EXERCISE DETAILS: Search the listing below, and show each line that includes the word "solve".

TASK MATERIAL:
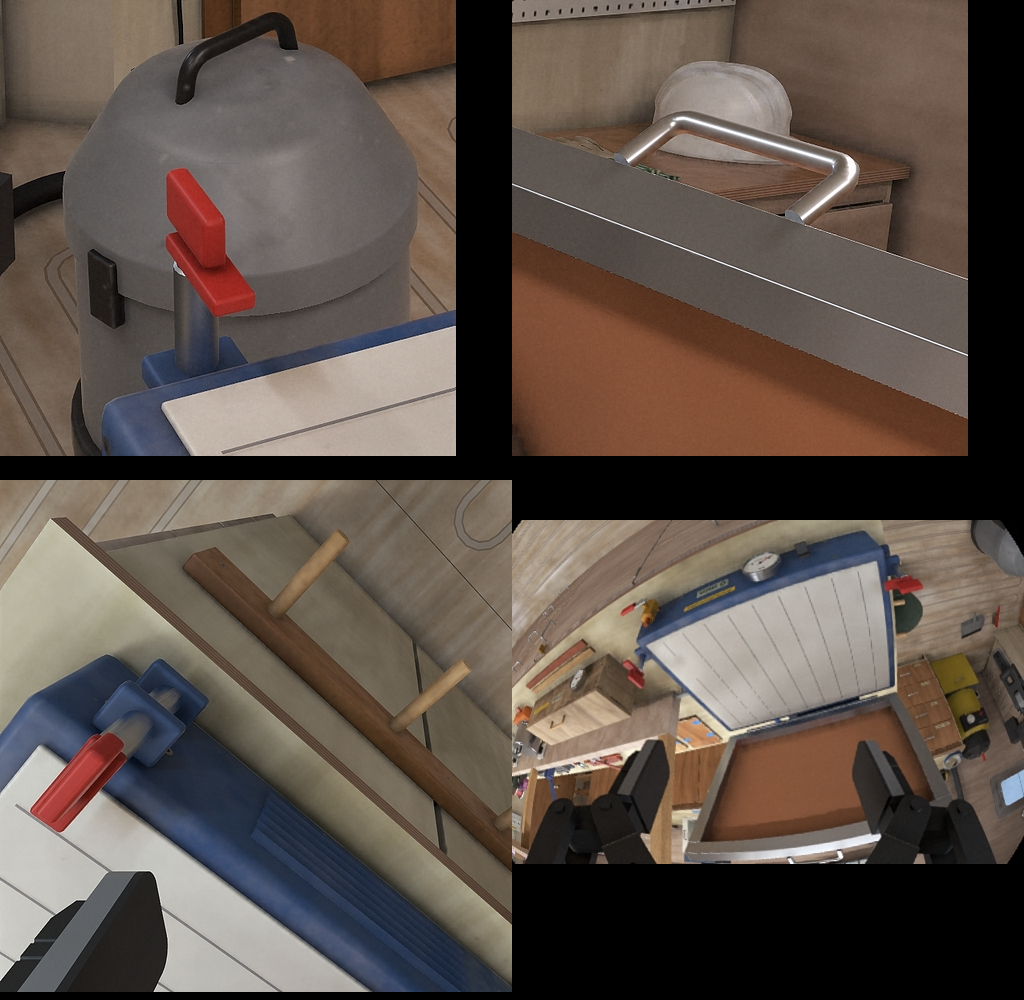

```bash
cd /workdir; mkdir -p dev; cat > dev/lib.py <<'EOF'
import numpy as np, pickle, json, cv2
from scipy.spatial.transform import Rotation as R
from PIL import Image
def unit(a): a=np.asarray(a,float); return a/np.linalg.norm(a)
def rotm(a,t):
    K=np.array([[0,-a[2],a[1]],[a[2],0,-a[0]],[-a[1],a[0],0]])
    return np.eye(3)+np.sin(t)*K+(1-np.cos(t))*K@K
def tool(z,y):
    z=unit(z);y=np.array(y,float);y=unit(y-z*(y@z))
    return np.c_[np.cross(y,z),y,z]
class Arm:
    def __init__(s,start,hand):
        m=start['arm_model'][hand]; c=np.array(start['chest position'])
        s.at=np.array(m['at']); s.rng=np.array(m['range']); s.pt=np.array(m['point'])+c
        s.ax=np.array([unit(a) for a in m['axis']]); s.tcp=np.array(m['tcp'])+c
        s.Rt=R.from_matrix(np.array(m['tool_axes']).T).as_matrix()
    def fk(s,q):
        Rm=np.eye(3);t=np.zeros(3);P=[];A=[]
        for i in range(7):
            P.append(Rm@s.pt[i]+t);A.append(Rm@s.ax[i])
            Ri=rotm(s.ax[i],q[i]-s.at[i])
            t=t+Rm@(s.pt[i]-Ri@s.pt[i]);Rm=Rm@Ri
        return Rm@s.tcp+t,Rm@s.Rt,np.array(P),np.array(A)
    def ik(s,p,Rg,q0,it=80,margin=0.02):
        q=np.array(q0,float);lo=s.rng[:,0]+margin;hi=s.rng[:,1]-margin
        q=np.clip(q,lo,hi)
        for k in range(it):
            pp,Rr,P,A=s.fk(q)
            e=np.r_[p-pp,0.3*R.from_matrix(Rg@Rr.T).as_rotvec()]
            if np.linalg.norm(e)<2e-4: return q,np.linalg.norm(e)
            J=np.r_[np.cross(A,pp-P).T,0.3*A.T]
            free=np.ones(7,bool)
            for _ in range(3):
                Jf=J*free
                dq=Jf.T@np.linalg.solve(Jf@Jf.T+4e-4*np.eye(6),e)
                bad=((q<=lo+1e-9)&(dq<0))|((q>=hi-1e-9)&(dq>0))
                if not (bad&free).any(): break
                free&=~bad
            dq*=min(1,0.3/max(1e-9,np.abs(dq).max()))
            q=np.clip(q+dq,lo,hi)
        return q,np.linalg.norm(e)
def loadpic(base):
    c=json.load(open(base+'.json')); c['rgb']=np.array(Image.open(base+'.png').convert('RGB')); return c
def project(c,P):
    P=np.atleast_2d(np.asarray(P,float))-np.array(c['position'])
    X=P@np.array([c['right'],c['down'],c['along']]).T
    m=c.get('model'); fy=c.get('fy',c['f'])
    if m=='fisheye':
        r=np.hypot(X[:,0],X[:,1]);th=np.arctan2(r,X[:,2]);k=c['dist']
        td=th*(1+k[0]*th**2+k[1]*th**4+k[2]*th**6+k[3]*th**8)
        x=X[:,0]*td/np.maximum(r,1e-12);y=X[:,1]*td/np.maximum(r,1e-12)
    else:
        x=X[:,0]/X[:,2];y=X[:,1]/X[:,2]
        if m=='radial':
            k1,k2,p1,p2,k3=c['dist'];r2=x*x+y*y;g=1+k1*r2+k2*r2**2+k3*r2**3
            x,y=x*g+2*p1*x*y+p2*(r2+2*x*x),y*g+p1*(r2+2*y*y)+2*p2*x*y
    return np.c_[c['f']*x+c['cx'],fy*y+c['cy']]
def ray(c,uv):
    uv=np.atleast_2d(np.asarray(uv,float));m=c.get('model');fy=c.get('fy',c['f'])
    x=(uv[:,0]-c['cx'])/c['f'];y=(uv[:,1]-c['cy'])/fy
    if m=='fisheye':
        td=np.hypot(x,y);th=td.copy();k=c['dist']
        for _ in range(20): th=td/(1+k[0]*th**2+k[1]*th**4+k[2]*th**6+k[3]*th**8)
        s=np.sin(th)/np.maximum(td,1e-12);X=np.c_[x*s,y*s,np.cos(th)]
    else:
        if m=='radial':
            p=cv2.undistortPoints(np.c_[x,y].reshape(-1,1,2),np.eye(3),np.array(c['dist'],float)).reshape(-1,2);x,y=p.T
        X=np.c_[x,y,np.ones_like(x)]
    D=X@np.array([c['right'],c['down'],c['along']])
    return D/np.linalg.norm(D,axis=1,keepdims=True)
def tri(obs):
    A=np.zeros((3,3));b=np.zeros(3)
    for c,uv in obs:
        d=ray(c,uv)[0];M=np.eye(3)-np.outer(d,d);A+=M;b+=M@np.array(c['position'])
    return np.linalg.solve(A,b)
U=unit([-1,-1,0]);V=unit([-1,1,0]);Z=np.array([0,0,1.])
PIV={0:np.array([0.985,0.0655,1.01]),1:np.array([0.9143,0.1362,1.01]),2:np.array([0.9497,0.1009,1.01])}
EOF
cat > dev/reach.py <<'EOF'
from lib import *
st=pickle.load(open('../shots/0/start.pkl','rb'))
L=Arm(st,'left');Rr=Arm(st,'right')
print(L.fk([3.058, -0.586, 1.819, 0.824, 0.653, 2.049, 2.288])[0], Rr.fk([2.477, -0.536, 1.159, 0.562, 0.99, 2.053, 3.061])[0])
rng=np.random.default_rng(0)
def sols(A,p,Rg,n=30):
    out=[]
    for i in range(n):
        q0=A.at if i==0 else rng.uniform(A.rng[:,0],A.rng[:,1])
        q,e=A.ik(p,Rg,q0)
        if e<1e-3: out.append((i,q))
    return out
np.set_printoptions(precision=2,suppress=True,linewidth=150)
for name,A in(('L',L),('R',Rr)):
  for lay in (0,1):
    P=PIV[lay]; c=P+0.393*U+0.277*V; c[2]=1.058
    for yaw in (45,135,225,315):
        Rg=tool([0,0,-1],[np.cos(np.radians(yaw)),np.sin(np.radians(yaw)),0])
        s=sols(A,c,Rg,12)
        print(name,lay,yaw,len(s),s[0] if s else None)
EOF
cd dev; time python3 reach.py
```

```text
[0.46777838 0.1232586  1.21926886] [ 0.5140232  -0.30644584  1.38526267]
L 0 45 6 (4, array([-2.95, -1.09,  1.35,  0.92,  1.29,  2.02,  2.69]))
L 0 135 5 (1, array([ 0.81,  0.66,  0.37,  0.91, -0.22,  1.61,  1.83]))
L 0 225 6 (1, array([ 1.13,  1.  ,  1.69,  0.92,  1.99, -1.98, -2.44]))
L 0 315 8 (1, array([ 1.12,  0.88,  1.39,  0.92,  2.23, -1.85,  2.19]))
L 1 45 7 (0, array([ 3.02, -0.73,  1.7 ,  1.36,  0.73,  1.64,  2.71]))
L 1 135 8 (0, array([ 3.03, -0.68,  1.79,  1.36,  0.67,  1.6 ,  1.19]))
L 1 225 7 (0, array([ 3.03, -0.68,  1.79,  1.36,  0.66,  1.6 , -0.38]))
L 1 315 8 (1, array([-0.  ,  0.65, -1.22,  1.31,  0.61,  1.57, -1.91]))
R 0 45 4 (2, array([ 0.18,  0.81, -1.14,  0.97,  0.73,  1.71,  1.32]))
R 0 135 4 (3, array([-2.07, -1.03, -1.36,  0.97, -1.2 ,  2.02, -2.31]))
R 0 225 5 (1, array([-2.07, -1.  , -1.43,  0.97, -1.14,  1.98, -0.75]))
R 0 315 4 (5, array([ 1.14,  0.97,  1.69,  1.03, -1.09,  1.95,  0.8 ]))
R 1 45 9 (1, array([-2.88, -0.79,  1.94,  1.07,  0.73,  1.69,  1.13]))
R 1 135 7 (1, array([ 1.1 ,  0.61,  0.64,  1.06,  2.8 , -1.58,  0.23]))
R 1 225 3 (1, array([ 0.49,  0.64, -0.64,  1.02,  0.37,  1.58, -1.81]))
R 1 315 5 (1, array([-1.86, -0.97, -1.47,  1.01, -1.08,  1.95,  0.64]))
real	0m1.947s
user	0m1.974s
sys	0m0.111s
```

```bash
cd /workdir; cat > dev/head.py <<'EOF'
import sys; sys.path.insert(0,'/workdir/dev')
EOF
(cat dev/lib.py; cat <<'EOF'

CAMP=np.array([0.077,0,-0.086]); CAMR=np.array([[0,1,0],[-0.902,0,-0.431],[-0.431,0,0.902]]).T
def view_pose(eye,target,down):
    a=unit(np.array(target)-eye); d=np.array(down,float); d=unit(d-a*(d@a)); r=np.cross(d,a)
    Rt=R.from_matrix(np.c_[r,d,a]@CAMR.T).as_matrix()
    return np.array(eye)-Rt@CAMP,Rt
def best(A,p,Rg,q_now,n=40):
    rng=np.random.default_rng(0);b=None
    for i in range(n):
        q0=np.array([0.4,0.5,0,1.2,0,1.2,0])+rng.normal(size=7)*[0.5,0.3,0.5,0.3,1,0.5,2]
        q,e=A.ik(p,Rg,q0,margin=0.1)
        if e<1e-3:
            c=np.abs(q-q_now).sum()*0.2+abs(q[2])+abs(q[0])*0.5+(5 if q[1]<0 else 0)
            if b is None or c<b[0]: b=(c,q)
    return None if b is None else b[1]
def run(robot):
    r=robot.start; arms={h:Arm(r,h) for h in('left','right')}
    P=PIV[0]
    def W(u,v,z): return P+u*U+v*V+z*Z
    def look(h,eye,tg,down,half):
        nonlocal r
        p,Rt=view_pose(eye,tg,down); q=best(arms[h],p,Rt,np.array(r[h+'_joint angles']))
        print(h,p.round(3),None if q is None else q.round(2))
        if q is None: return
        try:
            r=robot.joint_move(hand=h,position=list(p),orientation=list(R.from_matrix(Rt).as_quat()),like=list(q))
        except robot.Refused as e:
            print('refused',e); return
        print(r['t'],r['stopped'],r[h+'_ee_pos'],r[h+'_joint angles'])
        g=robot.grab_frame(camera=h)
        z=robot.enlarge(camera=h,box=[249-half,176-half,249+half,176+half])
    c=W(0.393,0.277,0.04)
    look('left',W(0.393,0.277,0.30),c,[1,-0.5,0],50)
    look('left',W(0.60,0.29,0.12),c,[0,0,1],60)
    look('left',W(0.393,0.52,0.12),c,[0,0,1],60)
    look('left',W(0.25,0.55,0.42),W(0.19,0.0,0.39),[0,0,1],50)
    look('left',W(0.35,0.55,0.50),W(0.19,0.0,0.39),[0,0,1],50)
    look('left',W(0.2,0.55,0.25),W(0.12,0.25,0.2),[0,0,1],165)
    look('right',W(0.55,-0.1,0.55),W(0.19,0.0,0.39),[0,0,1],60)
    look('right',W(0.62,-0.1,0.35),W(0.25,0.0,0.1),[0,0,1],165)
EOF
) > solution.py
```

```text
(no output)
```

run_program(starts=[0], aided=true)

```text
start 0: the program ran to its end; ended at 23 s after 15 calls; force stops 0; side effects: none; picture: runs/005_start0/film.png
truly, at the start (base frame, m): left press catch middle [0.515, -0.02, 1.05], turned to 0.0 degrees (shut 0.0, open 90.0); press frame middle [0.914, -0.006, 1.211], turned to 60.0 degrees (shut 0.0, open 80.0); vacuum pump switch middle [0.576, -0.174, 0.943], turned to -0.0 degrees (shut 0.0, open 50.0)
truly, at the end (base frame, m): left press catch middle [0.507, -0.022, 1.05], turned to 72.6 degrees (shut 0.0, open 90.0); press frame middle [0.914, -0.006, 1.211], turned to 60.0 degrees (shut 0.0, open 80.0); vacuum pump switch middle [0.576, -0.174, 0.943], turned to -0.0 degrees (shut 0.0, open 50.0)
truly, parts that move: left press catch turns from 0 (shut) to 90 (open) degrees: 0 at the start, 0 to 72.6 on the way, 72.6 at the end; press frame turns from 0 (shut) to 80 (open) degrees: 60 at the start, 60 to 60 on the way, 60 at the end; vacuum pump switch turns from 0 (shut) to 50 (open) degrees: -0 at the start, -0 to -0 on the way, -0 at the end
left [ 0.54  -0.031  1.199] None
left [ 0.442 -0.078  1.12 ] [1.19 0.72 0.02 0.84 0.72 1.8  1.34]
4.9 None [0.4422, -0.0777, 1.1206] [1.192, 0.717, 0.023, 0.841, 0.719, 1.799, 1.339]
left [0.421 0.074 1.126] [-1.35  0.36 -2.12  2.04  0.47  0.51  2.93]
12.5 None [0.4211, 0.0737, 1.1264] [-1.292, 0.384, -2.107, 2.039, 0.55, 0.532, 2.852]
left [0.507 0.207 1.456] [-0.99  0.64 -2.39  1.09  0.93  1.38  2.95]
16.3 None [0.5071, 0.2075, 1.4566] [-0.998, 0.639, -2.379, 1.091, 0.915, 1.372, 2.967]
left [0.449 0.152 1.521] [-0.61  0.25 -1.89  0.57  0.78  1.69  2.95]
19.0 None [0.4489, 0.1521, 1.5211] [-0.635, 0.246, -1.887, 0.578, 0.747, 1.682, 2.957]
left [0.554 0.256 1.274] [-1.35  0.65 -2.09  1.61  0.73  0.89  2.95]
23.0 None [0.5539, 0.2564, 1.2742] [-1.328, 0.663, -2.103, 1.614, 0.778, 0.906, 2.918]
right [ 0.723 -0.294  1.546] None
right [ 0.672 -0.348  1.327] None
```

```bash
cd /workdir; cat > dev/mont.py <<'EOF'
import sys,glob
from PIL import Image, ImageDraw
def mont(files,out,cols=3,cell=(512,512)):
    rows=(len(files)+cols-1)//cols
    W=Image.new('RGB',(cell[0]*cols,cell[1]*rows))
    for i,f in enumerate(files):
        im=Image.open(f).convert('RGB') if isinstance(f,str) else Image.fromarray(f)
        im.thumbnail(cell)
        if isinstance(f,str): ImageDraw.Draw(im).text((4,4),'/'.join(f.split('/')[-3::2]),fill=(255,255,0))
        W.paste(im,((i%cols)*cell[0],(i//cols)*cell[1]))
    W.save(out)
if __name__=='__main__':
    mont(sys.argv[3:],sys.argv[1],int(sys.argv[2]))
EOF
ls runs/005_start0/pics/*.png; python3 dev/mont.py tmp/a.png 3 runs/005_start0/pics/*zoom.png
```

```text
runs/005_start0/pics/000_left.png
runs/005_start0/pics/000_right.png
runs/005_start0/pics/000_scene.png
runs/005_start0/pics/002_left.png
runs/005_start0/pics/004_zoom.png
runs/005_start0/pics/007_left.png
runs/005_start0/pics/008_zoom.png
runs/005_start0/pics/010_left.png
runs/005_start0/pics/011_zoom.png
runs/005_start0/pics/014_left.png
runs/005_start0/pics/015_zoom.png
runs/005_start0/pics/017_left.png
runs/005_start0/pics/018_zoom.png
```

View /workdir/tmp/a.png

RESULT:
                dq=Jf.T@np.linalg.solve(Jf@Jf.T+4e-4*np.eye(6),e)
    return np.linalg.solve(A,b)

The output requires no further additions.